Le Conseil sanctionne également l’instauration d’un effet suspensif automatique à l’appel de l’administration ou du ministère public contre une décision judiciaire de remise en liberté. Cette disposition aurait vidé de sa substance le rôle du juge judiciaire, pourtant seul garant de la liberté individuelle selon la Constitution. 

Une vigilance toujours nécessaire 

Si La Cimade salue cette décision, elle déplore que le Conseil ait validé certaines dispositions problématiques, notamment celles relatives à l’identification contraintes des personnes étrangères placées en rétention. Elle rappelle que les mesures de contrôle ne peuvent en aucun cas se substituer à une politique migratoire respectueuse des droits humains. 

Par ailleurs, la validation partielle du placement en rétention des demandeurs d’asile appelle une extrême vigilance. La Cimade restera attentive à la mise en œuvre des garanties posées par le Conseil, notamment l’obligation pour l’administration de démontrer une menace réelle, actuelle et grave ou un risque de fuite établi. 

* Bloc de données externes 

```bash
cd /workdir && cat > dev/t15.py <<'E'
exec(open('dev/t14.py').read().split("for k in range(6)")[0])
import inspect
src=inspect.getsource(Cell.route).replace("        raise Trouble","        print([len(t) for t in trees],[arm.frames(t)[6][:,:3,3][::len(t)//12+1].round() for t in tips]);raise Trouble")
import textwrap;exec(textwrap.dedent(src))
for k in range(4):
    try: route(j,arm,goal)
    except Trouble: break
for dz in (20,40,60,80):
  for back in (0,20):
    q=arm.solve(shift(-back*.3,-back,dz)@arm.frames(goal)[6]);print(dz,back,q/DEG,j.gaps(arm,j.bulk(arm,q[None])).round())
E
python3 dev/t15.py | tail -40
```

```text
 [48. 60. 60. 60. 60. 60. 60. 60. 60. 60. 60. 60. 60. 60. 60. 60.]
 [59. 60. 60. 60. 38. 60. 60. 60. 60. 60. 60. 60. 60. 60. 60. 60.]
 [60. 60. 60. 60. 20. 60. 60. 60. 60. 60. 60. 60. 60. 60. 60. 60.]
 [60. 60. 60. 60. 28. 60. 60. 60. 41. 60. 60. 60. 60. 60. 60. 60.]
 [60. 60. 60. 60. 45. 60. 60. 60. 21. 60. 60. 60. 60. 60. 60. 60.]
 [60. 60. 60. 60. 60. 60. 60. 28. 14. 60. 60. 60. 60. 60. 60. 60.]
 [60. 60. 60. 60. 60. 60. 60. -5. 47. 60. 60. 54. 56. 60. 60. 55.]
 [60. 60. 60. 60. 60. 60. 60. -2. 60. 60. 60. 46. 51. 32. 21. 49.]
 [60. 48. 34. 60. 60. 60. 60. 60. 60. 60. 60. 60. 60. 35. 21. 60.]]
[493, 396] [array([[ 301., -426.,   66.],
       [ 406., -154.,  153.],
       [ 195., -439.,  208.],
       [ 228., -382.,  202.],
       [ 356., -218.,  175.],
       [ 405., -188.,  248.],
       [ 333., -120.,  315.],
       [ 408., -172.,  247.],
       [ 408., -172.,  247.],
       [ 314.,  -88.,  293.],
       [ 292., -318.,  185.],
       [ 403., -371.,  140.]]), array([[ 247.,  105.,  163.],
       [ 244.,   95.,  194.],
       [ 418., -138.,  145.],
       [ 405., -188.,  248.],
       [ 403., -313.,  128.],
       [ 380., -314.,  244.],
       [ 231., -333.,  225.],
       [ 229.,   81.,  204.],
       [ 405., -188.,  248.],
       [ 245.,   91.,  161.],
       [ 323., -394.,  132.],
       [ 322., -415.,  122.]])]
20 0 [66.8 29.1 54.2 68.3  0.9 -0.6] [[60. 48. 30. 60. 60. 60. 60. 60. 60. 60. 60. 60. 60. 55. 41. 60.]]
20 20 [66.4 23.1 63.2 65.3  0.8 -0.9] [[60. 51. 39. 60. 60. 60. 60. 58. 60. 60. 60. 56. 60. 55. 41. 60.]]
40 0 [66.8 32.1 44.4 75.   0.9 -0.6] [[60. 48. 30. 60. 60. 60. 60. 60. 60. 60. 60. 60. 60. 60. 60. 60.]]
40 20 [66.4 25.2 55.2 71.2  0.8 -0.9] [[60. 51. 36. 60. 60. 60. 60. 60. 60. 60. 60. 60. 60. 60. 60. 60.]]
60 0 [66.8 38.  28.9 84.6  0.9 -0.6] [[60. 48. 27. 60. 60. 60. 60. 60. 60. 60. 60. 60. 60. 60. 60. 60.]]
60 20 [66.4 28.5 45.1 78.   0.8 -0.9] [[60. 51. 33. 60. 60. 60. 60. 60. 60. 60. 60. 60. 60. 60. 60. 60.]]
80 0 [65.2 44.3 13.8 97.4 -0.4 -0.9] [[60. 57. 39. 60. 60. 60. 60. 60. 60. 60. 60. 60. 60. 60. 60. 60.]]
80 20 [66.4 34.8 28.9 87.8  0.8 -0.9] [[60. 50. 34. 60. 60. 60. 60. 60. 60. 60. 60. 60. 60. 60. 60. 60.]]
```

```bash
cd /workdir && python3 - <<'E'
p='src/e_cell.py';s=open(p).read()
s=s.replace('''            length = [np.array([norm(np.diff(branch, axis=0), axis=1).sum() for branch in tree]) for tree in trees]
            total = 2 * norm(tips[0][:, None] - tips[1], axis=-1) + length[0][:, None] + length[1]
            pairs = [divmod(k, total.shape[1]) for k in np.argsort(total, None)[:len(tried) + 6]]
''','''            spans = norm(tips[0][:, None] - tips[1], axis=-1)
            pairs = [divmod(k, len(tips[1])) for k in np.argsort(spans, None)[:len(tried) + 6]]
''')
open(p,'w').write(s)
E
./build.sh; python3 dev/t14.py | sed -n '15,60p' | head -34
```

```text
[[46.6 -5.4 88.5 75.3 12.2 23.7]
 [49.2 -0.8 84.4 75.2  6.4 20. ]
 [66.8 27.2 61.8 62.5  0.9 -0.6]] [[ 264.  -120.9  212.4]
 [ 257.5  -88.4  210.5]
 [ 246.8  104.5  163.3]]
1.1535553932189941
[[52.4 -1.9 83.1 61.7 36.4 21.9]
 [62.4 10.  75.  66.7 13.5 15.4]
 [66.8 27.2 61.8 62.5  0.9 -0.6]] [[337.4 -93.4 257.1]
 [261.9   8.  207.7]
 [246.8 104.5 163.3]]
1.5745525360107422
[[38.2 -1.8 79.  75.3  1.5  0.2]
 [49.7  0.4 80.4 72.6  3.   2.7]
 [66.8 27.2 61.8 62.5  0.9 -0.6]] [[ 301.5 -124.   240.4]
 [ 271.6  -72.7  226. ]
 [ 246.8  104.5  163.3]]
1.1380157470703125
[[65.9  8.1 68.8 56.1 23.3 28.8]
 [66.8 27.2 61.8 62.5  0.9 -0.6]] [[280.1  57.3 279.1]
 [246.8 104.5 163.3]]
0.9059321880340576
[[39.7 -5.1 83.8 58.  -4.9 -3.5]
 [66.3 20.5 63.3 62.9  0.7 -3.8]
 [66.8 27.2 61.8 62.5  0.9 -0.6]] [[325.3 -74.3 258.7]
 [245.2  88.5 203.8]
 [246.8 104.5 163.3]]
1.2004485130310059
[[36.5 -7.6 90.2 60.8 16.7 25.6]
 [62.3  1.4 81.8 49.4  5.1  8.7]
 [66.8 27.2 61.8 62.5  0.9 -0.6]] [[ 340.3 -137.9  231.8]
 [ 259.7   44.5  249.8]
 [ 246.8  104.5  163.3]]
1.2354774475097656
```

De 7 jours à 7 mois : une logique de banalisation de l’enfermement 

Depuis 40 ans, la durée maximale de la rétention administrative n’a cessé d’augmenter, passant de 7 jours en 1981 à 90 en 2018, jusqu’à ce projet de loi visant les 210 jours. Cette inflation sécuritaire ne se justifie ni par l’efficacité des éloignements ni par la sauvegarde de l’ordre public. La rétention administrative reste une mesure privative de liberté, aux conséquences humaines graves. Elle ne peut devenir la norme d’une politique migratoire uniquement fondée sur la peur et le rejet.  

La Cimade appelle à un changement de paradigme : il est temps d’en finir avec le triptyque stigmatiser/enfermer/expulser, pour enfin déployer des politiques garantissant le respect des droits fondamentaux, tournées vers l’accueil et la solidarité.